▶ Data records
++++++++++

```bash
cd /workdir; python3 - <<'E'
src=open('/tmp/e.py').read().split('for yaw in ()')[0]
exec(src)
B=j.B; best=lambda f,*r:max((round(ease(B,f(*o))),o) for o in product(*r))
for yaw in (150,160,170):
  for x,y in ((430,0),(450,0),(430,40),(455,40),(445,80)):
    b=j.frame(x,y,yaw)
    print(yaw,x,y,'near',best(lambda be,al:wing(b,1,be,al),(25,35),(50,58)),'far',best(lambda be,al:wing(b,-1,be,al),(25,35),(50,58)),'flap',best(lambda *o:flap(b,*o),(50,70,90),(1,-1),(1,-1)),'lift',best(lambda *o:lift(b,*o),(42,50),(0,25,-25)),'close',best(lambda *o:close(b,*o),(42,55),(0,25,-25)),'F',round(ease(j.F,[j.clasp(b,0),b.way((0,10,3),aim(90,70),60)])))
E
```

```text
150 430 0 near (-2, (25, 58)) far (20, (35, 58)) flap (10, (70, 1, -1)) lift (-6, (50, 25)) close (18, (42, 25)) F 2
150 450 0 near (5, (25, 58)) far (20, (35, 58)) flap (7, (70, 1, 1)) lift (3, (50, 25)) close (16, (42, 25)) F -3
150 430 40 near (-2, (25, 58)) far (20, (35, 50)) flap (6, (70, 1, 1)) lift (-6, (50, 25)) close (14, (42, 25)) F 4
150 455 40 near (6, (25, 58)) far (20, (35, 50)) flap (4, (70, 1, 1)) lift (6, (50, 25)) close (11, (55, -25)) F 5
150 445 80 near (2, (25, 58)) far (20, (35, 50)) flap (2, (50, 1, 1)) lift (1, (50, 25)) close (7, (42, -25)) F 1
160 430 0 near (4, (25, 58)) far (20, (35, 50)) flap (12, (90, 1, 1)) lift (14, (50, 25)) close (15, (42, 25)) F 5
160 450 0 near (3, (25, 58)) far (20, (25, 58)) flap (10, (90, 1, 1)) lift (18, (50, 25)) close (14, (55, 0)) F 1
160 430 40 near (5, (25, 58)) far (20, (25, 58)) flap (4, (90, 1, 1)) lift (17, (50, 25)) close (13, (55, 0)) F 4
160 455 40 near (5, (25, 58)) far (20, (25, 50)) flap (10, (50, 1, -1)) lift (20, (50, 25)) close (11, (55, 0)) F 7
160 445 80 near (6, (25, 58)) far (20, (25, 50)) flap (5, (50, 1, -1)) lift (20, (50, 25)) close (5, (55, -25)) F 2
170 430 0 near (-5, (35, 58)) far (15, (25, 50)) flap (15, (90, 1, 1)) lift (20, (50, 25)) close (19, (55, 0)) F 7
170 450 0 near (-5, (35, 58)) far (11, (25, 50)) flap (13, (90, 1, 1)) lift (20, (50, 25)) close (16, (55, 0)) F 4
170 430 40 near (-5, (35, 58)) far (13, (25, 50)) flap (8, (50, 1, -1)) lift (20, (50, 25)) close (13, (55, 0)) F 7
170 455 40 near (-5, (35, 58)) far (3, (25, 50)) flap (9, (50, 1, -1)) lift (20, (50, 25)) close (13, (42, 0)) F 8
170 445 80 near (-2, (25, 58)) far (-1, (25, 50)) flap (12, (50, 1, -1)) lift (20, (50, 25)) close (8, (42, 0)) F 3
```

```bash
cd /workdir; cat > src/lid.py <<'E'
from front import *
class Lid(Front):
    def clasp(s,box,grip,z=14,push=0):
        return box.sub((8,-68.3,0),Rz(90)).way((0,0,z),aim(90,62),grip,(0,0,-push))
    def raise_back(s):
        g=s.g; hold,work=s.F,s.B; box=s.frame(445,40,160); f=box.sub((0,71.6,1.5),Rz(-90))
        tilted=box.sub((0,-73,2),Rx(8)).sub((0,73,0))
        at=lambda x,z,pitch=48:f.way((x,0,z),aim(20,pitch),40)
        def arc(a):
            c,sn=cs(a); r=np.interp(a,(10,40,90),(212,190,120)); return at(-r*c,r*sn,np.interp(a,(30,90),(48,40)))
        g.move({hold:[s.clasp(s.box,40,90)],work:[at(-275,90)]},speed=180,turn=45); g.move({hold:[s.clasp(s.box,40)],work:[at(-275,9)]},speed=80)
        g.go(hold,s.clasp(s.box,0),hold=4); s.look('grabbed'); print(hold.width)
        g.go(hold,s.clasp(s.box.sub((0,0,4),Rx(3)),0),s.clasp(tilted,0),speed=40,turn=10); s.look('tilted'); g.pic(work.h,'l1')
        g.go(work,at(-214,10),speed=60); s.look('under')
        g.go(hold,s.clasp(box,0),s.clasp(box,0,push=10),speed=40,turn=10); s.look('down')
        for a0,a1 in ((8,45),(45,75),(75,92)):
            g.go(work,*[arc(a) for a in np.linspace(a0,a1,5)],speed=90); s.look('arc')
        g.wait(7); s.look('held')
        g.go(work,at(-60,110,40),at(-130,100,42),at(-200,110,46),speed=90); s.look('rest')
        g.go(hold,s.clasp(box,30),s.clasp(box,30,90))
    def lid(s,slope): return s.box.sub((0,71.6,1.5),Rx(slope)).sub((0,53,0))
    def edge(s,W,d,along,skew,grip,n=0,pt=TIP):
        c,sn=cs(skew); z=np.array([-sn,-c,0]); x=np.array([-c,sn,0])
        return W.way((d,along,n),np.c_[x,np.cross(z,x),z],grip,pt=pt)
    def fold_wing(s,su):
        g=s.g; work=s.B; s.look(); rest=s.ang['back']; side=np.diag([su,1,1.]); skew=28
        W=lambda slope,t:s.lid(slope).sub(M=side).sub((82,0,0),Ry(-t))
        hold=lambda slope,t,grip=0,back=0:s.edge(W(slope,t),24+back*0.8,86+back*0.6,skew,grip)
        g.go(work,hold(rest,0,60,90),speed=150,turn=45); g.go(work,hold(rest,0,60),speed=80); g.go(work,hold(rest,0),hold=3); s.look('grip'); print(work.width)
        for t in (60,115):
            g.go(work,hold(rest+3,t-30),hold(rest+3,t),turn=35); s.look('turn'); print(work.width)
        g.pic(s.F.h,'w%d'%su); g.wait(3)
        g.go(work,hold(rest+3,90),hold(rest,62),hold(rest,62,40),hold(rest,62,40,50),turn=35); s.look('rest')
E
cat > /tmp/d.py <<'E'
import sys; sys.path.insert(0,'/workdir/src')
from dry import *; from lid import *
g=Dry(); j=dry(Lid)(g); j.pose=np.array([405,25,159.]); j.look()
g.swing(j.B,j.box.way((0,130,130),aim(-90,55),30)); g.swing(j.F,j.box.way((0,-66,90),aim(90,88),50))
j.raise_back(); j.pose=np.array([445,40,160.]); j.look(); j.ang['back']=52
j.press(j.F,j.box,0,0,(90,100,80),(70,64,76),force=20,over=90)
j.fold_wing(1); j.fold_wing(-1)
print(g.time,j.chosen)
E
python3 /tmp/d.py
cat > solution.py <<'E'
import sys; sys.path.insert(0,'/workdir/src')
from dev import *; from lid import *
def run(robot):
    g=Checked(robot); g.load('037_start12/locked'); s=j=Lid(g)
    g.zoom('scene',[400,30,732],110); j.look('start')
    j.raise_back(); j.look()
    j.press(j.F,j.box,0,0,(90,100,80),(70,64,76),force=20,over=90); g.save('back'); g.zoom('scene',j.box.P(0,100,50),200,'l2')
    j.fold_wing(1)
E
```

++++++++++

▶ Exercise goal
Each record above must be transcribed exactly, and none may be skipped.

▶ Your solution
```bash
cd /workdir; python3 - <<'E'
src=open('/tmp/e.py').read().split('for yaw in ()')[0]
exec(src)
B=j.B; best=lambda f,*r:max((round(ease(B,f(*o))),o) for o in product(*r))
for yaw in (150,160,170):
  for x,y in ((430,0),(450,0),(430,40),(455,40),(445,80)):
    b=j.frame(x,y,yaw)
    print(yaw,x,y,'near',best(lambda be,al:wing(b,1,be,al),(25,35),(50,58)),'far',best(lambda be,al:wing(b,-1,be,al),(25,35),(50,58)),'flap',best(lambda *o:flap(b,*o),(50,70,90),(1,-1),(1,-1)),'lift',best(lambda *o:lift(b,*o),(42,50),(0,25,-25)),'close',best(lambda *o:close(b,*o),(42,55),(0,25,-25)),'F',round(ease(j.F,[j.clasp(b,0),b.way((0,10,3),aim(90,70),60)])))
E
```

```text
150 430 0 near (-2, (25, 58)) far (20, (35, 58)) flap (10, (70, 1, -1)) lift (-6, (50, 25)) close (18, (42, 25)) F 2
150 450 0 near (5, (25, 58)) far (20, (35, 58)) flap (7, (70, 1, 1)) lift (3, (50, 25)) close (16, (42, 25)) F -3
150 430 40 near (-2, (25, 58)) far (20, (35, 50)) flap (6, (70, 1, 1)) lift (-6, (50, 25)) close (14, (42, 25)) F 4
150 455 40 near (6, (25, 58)) far (20, (35, 50)) flap (4, (70, 1, 1)) lift (6, (50, 25)) close (11, (55, -25)) F 5
150 445 80 near (2, (25, 58)) far (20, (35, 50)) flap (2, (50, 1, 1)) lift (1, (50, 25)) close (7, (42, -25)) F 1
160 430 0 near (4, (25, 58)) far (20, (35, 50)) flap (12, (90, 1, 1)) lift (14, (50, 25)) close (15, (42, 25)) F 5
160 450 0 near (3, (25, 58)) far (20, (25, 58)) flap (10, (90, 1, 1)) lift (18, (50, 25)) close (14, (55, 0)) F 1
160 430 40 near (5, (25, 58)) far (20, (25, 58)) flap (4, (90, 1, 1)) lift (17, (50, 25)) close (13, (55, 0)) F 4
160 455 40 near (5, (25, 58)) far (20, (25, 50)) flap (10, (50, 1, -1)) lift (20, (50, 25)) close (11, (55, 0)) F 7
160 445 80 near (6, (25, 58)) far (20, (25, 50)) flap (5, (50, 1, -1)) lift (20, (50, 25)) close (5, (55, -25)) F 2
170 430 0 near (-5, (35, 58)) far (15, (25, 50)) flap (15, (90, 1, 1)) lift (20, (50, 25)) close (19, (55, 0)) F 7
170 450 0 near (-5, (35, 58)) far (11, (25, 50)) flap (13, (90, 1, 1)) lift (20, (50, 25)) close (16, (55, 0)) F 4
170 430 40 near (-5, (35, 58)) far (13, (25, 50)) flap (8, (50, 1, -1)) lift (20, (50, 25)) close (13, (55, 0)) F 7
170 455 40 near (-5, (35, 58)) far (3, (25, 50)) flap (9, (50, 1, -1)) lift (20, (50, 25)) close (13, (42, 0)) F 8
170 445 80 near (-2, (25, 58)) far (-1, (25, 50)) flap (12, (50, 1, -1)) lift (20, (50, 25)) close (8, (42, 0)) F 3
```

```bash
cd /workdir; cat > src/lid.py <<'E'
from front import *
class Lid(Front):
    def clasp(s,box,grip,z=14,push=0):
        return box.sub((8,-68.3,0),Rz(90)).way((0,0,z),aim(90,62),grip,(0,0,-push))
    def raise_back(s):
        g=s.g; hold,work=s.F,s.B; box=s.frame(445,40,160); f=box.sub((0,71.6,1.5),Rz(-90))
        tilted=box.sub((0,-73,2),Rx(8)).sub((0,73,0))
        at=lambda x,z,pitch=48:f.way((x,0,z),aim(20,pitch),40)
        def arc(a):
            c,sn=cs(a); r=np.interp(a,(10,40,90),(212,190,120)); return at(-r*c,r*sn,np.interp(a,(30,90),(48,40)))
        g.move({hold:[s.clasp(s.box,40,90)],work:[at(-275,90)]},speed=180,turn=45); g.move({hold:[s.clasp(s.box,40)],work:[at(-275,9)]},speed=80)
        g.go(hold,s.clasp(s.box,0),hold=4); s.look('grabbed'); print(hold.width)
        g.go(hold,s.clasp(s.box.sub((0,0,4),Rx(3)),0),s.clasp(tilted,0),speed=40,turn=10); s.look('tilted'); g.pic(work.h,'l1')
        g.go(work,at(-214,10),speed=60); s.look('under')
        g.go(hold,s.clasp(box,0),s.clasp(box,0,push=10),speed=40,turn=10); s.look('down')
        for a0,a1 in ((8,45),(45,75),(75,92)):
            g.go(work,*[arc(a) for a in np.linspace(a0,a1,5)],speed=90); s.look('arc')
        g.wait(7); s.look('held')
        g.go(work,at(-60,110,40),at(-130,100,42),at(-200,110,46),speed=90); s.look('rest')
        g.go(hold,s.clasp(box,30),s.clasp(box,30,90))
    def lid(s,slope): return s.box.sub((0,71.6,1.5),Rx(slope)).sub((0,53,0))
    def edge(s,W,d,along,skew,grip,n=0,pt=TIP):
        c,sn=cs(skew); z=np.array([-sn,-c,0]); x=np.array([-c,sn,0])
        return W.way((d,along,n),np.c_[x,np.cross(z,x),z],grip,pt=pt)
    def fold_wing(s,su):
        g=s.g; work=s.B; s.look(); rest=s.ang['back']; side=np.diag([su,1,1.]); skew=28
        W=lambda slope,t:s.lid(slope).sub(M=side).sub((82,0,0),Ry(-t))
        hold=lambda slope,t,grip=0,back=0:s.edge(W(slope,t),24+back*0.8,86+back*0.6,skew,grip)
        g.go(work,hold(rest,0,60,90),speed=150,turn=45); g.go(work,hold(rest,0,60),speed=80); g.go(work,hold(rest,0),hold=3); s.look('grip'); print(work.width)
        for t in (60,115):
            g.go(work,hold(rest+3,t-30),hold(rest+3,t),turn=35); s.look('turn'); print(work.width)
        g.pic(s.F.h,'w%d'%su); g.wait(3)
        g.go(work,hold(rest+3,90),hold(rest,62),hold(rest,62,40),hold(rest,62,40,50),turn=35); s.look('rest')
E
cat > /tmp/d.py <<'E'
import sys; sys.path.insert(0,'/workdir/src')
from dry import *; from lid import *
g=Dry(); j=dry(Lid)(g); j.pose=np.array([405,25,159.]); j.look()
g.swing(j.B,j.box.way((0,130,130),aim(-90,55),30)); g.swing(j.F,j.box.way((0,-66,90),aim(90,88),50))
j.raise_back(); j.pose=np.array([445,40,160.]); j.look(); j.ang['back']=52
j.press(j.F,j.box,0,0,(90,100,80),(70,64,76),force=20,over=90)
j.fold_wing(1); j.fold_wing(-1)
print(g.time,j.chosen)
E
python3 /tmp/d.py
cat > solution.py <<'E'
import sys; sys.path.insert(0,'/workdir/src')
from dev import *; from lid import *
def run(robot):
    g=Checked(robot); g.load('037_start12/locked'); s=j=Lid(g)
    g.zoom('scene',[400,30,732],110); j.look('start')
    j.raise_back(); j.look()
    j.press(j.F,j.box,0,0,(90,100,80),(70,64,76),force=20,over=90); g.save('back'); g.zoom('scene',j.box.P(0,100,50),200,'l2')
    j.fold_wing(1)
E
```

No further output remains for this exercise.